A New Paradigm for Edge Reconstruction in Fractional Quantum Hall States

Abstract

Questions on the nature of edge reconstruction and "where does the current flow" in the quantum Hall effect (QHE) have been debated for years. Moreover, the recent observation of proliferation of "upstream" neutral modes in the fractional QHE raised doubts about the present models of edge channels. In this article we focus on hole-conjugate states, nu=2/3 and nu=3/5, and present a new picture of their edge reconstruction. For example, while the present model for nu=2/3 consists of a single downstream charge channel with conductance 2/3 e2/h and an upstream neutral mode, we show that the current is carried by two separate downstream edge channels, each with conductance 1/3 e2/h, accompanied by upstream neutral mode(s). We find that if the two downstream channels are not equilibrated, inter-mode equilibration (via particle exchange) takes place over a distance of microns, with the two channels effectively behaving as a single channel.
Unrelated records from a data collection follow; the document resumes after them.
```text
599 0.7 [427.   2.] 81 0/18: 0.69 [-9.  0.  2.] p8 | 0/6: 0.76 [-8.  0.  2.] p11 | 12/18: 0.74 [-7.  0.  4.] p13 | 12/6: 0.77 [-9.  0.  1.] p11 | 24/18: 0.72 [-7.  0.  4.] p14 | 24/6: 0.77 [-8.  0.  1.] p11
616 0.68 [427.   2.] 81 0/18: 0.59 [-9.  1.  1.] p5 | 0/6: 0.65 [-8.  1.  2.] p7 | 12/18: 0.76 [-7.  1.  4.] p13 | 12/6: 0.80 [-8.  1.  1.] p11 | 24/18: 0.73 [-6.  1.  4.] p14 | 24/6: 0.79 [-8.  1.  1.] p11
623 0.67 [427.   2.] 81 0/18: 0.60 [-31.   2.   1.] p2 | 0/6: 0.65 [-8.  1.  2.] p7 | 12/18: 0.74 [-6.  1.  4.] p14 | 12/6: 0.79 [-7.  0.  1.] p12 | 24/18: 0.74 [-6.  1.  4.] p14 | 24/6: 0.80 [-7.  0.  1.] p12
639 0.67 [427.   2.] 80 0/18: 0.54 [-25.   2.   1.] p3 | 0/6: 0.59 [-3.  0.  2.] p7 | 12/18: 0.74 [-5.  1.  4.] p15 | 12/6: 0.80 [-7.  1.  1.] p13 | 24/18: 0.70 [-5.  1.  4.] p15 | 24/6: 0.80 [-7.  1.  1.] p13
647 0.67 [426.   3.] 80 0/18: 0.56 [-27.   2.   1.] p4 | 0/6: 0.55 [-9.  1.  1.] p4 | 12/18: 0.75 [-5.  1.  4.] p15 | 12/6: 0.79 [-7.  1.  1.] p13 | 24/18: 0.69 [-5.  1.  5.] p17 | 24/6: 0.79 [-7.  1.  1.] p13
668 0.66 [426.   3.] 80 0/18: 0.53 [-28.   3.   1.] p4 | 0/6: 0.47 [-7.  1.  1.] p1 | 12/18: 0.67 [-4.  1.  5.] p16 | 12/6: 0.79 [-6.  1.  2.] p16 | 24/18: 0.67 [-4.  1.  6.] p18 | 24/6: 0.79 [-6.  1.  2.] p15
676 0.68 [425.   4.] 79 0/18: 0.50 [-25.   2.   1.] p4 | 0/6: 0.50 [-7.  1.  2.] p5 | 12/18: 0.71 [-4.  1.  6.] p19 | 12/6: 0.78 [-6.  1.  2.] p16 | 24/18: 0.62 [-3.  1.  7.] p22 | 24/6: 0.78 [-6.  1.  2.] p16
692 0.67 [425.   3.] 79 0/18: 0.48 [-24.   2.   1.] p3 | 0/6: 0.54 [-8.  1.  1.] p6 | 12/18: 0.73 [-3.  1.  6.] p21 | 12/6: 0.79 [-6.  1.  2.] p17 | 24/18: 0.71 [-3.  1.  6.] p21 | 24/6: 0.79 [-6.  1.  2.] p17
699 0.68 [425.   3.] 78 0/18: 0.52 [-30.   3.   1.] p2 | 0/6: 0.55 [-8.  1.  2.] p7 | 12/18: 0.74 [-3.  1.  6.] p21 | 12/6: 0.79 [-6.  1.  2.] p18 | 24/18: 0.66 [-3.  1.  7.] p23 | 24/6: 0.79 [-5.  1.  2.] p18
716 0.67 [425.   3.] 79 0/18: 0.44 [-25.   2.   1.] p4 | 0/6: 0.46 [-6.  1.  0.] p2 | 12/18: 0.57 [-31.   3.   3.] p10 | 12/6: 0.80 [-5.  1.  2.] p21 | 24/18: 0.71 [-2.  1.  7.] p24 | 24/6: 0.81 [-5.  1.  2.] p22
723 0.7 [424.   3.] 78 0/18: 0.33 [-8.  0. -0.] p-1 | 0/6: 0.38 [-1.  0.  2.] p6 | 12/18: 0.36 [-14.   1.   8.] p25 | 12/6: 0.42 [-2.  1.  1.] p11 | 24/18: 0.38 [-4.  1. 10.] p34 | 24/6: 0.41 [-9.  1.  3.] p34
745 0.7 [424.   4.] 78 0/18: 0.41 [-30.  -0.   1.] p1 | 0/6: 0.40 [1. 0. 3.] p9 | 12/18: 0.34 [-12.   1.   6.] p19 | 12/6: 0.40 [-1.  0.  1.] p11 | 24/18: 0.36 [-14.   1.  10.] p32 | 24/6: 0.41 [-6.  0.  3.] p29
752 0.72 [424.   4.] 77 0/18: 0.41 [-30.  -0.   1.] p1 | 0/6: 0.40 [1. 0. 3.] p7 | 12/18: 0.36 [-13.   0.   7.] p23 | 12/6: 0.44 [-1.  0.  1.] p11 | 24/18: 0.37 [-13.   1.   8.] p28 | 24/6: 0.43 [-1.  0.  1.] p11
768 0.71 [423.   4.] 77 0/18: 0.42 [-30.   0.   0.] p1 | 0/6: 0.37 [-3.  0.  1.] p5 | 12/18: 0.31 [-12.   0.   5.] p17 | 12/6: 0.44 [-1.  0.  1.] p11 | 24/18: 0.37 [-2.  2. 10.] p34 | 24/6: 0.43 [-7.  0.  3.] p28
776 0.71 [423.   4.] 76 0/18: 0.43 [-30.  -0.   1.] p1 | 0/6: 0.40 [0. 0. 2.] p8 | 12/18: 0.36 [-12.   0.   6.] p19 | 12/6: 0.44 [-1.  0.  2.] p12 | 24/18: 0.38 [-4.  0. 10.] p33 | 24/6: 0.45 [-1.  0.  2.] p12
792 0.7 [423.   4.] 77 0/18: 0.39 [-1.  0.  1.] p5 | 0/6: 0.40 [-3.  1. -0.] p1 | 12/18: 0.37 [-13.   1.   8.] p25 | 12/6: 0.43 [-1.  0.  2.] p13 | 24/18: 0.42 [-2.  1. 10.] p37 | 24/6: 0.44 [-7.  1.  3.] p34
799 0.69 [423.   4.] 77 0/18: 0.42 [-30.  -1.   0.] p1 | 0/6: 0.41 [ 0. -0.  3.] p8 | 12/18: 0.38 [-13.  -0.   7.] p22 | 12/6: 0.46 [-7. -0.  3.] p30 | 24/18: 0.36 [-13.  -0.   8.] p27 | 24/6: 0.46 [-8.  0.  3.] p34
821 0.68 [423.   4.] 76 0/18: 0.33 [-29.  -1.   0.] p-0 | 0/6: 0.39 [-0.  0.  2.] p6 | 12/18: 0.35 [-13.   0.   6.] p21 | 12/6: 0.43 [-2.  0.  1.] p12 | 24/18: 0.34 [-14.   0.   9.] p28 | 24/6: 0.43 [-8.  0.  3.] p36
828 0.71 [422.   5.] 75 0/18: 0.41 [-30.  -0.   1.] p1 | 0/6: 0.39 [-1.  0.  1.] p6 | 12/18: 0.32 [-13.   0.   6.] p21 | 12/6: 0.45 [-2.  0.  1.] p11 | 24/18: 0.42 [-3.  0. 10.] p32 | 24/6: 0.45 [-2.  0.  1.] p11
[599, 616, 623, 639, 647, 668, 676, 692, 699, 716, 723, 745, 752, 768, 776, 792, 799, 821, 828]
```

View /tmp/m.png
Moreover, the inter-channel equilibration is accompanied by an excitation of upstream neutral modes. In turn, the counter-propagating neutral modes, moving in close proximity to the charge modes, fragment into propagating charges, inducing thus downstream current fluctuations with zero net current - a novel mechanism for non-equilibrium noise. This unexpected edge reconstruction underlines the need for better understanding of edge reconstruction and energy transport in all fractional QHE states.